Since it's parallel, there must be a parallelity. I
t's too low to reflect parallel ability;
I was dismayed to find that a lot of advanced research and development, the thread pool of various parameters back of the rotten melon, all kinds of tuning, dare to open one eye closed one eye in I/O intensive business with
parallelStream
To understand this
并行度
we need to look at the specific construction methods.
Find this code in the
ForkJoinPool
class.
try { // ignore exceptions in accessing/parsing properties
String pp = System.getProperty
("java.util.concurrent.ForkJoinPool.common.parallelism");
if (pp != null)
parallelism = Integer.parseInt(pp);
fac = (ForkJoinWorkerThreadFactory) newInstanceFromSystemProperty(
"java.util.concurrent.ForkJoinPool.common.threadFactory");
handler = (UncaughtExceptionHandler) newInstanceFromSystemProperty(
"java.util.concurrent.ForkJoinPool.common.exceptionHandler");
} catch (Exception ignore) {
}
if (fac == null) {
if (System.getSecurityManager() == null)
fac = defaultForkJoinWorkerThreadFactory;
else // use security-managed default
fac = new InnocuousForkJoinWorkerThreadFactory();
}
if (parallelism < 0 && // default 1 less than #cores
(parallelism = Runtime.getRuntime().availableProcessors() - 1) <= 0)
parallelism = 1;
if (parallelism > MAX_CAP)
parallelism = MAX_CAP;
As you can see, the degree of parallelion is exactly what it is and is controlled by the parameters below.
If this parameter cannot be obtained, the parallelity
CPU个数-1
is used by default.
As you can see, this function is designed for computationally intensive business.
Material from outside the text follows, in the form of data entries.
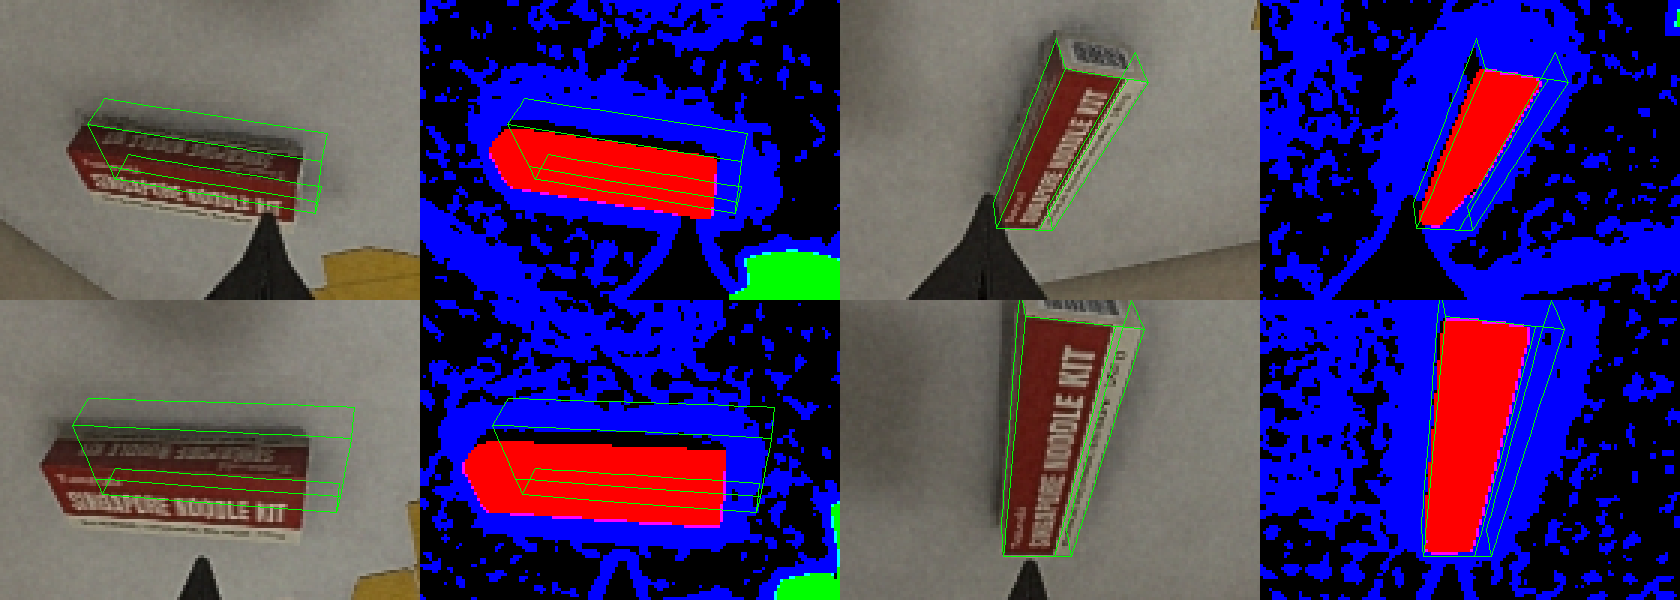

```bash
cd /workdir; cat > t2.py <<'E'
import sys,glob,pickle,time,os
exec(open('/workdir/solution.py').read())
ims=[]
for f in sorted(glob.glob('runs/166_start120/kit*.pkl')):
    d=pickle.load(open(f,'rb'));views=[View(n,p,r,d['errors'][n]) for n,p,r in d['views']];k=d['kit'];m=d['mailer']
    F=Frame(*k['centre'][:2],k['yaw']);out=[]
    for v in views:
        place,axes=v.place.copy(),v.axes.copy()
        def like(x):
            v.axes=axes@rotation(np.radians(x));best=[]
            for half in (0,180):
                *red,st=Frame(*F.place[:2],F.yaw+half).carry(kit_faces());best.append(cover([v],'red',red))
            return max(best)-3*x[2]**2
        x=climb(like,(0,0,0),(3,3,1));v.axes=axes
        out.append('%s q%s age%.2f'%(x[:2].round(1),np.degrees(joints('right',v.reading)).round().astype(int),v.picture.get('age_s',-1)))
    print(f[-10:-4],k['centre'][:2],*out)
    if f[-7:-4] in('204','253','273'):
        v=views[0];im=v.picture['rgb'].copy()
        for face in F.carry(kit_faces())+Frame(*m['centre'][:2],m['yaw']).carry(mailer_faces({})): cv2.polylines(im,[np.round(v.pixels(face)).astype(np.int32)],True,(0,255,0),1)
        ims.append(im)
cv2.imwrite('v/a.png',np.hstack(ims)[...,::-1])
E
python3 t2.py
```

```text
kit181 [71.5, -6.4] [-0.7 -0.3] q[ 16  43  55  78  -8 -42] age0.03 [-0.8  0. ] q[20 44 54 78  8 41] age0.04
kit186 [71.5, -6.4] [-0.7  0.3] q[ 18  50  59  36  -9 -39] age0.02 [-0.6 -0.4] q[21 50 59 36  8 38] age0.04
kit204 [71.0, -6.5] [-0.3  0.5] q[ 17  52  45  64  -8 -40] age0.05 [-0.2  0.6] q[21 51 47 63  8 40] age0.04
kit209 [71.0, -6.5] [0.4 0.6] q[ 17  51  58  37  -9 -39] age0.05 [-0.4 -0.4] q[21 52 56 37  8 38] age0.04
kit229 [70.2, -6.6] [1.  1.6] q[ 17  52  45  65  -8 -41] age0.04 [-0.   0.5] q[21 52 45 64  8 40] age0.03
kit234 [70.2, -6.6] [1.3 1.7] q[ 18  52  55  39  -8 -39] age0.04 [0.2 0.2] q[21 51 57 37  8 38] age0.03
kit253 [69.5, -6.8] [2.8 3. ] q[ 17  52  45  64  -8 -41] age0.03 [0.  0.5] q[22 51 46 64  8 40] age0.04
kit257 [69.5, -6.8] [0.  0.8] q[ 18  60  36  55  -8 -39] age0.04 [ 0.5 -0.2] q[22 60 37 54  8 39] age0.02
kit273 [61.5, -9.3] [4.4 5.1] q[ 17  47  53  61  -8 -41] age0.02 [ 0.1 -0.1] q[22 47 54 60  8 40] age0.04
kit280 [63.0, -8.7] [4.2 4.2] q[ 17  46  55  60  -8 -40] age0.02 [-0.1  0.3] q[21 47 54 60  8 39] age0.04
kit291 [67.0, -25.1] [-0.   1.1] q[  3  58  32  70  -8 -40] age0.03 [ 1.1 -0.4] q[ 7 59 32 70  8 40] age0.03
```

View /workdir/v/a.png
If you feed it a bunch of tasks, it goes from parallel execution to a serial-like effect.
-Djava.util.concurrent.ForkJoinPool.common.parallelism=N
Even if you set an initial value size using
-Djava.util.concurrent.ForkJoinPool.common.parallelism=N
it still has a problem.
Because,
parallelism
this variable is final, once set, not allowed to modify.
That is, the above parameters will only take effect once.
Zhang San may use the following code to set the parallelity size to
20
System.setProperty("java.util.concurrent.ForkJoinPool.common.parallelism", "20");
Li Si may have set this value to 30 in the same way. Which value is actually used in the project, you have to ask the JVM how the class information is loaded.
This approach is not very reliable.
We can achieve different types of task separation by providing an external
forkjoinpool
which is to change the way we submit.
The code looks like this, and task separation is achieved by explicitly committing code.
ForkJoinPool pool = new ForkJoinPool(30);
final long begin = System.currentTimeMillis();
try {
pool.submit(() ->
numbers.parallelStream().map(k -> {
try {
Thread.sleep(1000);
System.out.println((System.currentTimeMillis() - begin) + "ms => " + k + " \t" + Thread.currentThread());
} catch (InterruptedException e) {
e.printStackTrace();
}
return k;
}).collect(Collectors.toList())).get();
} catch (InterruptedException e) {
e.printStackTrace();
} catch (ExecutionException e) {
e.printStackTrace();
}
In this way, different scenarios can have different degrees of parallelion.
This approach is similar
CountDownLatch
and we need to manage resources manually.
In this way, the amount of code increases, and
优雅
has little to do with, not only is not elegant, but also ugly.
The white swan becomes an ugly duckling, will you still love it?
Above is
W3Cschool编程狮
about
parallelStream pit, do not step do not know, a step scared
related to the introduction, I hope to help you.